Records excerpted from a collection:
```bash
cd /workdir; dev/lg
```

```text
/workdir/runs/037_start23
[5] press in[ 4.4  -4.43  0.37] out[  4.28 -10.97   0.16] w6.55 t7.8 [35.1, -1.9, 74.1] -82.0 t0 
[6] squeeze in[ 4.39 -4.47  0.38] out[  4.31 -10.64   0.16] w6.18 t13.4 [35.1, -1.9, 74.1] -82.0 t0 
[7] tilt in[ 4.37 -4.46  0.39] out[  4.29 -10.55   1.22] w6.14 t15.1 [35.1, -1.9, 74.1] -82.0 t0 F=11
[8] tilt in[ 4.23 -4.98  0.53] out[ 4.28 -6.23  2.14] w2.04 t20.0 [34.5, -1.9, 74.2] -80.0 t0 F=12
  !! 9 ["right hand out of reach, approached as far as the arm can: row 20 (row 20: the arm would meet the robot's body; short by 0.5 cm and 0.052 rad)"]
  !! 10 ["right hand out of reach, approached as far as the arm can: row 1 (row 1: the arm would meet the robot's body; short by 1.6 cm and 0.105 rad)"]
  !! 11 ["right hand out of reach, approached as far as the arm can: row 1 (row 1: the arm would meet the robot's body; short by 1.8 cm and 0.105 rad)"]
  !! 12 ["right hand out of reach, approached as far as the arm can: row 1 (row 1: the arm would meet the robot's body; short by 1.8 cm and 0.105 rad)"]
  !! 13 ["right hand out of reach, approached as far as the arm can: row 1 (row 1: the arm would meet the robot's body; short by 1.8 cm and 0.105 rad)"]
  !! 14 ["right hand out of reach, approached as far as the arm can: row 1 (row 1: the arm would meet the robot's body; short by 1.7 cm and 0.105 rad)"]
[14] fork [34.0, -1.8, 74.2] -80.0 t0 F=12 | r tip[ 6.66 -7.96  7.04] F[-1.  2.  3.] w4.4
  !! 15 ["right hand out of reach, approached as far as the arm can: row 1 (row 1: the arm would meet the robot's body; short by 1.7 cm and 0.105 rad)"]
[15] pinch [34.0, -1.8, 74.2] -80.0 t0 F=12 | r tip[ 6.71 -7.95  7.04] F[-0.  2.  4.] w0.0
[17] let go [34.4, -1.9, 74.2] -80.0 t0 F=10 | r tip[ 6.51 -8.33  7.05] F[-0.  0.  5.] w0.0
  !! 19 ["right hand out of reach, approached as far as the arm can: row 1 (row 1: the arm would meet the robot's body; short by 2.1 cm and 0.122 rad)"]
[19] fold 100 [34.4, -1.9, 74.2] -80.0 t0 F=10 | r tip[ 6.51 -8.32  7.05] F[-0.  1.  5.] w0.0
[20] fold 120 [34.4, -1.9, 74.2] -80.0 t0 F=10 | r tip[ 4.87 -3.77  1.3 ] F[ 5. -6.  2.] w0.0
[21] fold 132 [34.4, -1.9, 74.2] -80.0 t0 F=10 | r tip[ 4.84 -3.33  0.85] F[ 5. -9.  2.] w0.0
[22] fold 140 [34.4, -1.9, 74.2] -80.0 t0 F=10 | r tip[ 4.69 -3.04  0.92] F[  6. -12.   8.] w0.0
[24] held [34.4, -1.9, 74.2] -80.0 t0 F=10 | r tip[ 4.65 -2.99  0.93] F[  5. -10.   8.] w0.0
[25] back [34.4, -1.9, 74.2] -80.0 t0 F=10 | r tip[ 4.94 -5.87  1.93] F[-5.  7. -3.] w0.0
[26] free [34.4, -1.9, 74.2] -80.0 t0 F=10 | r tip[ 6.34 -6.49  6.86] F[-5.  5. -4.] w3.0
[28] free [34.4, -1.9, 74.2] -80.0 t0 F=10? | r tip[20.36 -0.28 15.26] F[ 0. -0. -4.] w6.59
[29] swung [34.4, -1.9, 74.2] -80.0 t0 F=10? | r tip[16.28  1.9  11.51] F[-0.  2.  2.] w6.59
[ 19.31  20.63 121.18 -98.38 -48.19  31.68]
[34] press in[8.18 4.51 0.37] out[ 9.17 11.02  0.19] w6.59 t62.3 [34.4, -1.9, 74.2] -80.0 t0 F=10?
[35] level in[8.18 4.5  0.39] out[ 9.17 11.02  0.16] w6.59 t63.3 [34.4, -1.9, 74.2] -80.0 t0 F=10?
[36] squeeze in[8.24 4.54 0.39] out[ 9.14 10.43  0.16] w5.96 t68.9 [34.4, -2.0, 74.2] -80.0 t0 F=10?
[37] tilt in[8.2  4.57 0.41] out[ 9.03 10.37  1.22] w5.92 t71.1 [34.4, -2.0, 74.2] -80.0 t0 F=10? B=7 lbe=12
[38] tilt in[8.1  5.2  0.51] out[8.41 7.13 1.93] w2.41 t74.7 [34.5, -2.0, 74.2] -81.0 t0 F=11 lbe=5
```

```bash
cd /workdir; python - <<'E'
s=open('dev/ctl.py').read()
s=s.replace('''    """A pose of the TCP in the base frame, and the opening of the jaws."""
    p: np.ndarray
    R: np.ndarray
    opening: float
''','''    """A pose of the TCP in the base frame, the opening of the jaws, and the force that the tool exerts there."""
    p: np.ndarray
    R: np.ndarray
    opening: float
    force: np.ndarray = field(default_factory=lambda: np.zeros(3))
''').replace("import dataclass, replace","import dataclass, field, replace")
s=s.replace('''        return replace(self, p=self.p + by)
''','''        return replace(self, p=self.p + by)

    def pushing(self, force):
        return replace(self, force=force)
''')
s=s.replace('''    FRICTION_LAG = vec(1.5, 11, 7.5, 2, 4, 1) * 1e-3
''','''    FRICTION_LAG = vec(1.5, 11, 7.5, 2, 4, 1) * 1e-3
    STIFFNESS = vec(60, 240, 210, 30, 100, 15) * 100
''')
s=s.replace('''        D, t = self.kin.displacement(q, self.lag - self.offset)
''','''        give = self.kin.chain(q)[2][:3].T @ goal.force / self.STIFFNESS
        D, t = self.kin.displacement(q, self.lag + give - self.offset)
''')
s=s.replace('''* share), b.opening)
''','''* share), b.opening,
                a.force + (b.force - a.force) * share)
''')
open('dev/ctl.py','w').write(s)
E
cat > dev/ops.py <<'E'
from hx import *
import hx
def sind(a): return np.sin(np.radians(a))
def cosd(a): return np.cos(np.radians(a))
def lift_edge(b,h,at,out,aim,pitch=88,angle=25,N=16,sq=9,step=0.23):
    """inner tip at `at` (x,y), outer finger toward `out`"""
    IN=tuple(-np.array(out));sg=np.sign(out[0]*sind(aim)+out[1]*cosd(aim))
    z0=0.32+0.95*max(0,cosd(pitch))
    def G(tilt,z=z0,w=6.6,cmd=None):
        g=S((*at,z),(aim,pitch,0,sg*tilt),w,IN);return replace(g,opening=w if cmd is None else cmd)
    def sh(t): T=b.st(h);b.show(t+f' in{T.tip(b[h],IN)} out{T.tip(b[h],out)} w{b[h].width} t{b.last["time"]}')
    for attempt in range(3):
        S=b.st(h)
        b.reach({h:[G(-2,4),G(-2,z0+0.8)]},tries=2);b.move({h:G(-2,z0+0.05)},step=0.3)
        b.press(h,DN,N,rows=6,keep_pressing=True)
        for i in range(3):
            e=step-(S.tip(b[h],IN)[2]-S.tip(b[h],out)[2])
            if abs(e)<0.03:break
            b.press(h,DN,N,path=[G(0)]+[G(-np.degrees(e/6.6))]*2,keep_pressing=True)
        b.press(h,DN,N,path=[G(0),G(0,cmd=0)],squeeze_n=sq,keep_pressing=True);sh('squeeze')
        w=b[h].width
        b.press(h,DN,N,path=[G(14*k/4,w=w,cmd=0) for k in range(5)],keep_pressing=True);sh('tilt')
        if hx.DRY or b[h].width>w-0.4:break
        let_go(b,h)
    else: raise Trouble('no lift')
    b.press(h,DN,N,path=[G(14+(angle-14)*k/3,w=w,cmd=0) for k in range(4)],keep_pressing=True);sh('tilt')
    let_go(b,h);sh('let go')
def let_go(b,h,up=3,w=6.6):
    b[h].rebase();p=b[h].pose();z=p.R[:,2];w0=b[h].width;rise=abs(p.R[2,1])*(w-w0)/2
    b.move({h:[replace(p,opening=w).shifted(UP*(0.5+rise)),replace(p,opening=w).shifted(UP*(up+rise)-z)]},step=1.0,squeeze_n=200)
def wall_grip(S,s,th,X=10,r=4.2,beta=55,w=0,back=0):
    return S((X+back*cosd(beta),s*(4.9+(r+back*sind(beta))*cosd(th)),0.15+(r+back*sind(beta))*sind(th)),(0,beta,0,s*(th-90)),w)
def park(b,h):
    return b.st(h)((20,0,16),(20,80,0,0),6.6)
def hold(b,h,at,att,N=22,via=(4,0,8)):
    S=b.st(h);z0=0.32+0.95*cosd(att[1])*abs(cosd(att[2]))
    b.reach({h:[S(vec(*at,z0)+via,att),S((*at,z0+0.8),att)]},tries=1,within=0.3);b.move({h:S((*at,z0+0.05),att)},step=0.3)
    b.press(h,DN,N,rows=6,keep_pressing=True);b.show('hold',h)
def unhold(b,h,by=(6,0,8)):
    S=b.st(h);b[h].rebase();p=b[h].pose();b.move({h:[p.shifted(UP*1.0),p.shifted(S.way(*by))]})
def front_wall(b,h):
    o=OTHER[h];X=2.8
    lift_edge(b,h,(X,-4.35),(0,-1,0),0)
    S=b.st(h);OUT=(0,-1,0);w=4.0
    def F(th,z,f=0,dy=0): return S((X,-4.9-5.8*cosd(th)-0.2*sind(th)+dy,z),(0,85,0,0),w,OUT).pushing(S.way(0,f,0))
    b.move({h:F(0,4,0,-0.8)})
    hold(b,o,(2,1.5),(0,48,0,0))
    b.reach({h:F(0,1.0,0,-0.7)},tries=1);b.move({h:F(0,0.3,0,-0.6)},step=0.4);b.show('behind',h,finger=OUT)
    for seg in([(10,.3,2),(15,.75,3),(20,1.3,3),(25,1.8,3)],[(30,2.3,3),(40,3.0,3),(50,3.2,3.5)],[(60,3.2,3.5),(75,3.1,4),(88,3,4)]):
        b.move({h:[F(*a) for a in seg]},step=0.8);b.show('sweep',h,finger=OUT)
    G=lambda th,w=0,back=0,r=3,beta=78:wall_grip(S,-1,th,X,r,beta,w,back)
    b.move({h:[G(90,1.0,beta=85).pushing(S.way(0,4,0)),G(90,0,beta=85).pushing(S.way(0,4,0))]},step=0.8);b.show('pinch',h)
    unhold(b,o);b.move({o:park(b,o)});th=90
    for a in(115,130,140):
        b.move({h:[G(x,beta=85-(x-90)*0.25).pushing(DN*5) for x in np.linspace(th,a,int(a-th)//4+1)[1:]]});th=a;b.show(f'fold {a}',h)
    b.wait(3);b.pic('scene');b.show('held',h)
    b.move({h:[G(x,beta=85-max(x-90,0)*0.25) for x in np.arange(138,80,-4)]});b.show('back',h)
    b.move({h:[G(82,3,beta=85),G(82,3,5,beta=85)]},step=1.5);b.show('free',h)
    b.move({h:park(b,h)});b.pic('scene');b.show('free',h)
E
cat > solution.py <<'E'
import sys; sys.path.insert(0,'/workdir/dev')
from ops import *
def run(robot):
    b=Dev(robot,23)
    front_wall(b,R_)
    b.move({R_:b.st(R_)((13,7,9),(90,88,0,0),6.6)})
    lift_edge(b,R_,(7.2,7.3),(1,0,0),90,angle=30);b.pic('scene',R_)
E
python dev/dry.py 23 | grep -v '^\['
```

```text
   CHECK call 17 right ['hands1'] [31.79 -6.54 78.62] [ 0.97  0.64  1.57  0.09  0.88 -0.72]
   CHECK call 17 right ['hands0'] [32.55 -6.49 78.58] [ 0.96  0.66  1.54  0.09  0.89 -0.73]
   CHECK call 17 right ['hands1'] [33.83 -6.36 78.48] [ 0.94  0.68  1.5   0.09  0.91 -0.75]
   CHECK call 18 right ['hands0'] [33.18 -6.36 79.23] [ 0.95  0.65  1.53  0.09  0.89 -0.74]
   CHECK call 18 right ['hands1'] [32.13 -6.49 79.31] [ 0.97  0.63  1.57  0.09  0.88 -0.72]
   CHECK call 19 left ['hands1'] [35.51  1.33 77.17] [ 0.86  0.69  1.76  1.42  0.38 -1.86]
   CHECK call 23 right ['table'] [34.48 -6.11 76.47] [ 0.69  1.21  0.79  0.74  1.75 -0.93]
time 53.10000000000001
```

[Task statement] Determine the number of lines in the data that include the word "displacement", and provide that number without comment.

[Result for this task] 2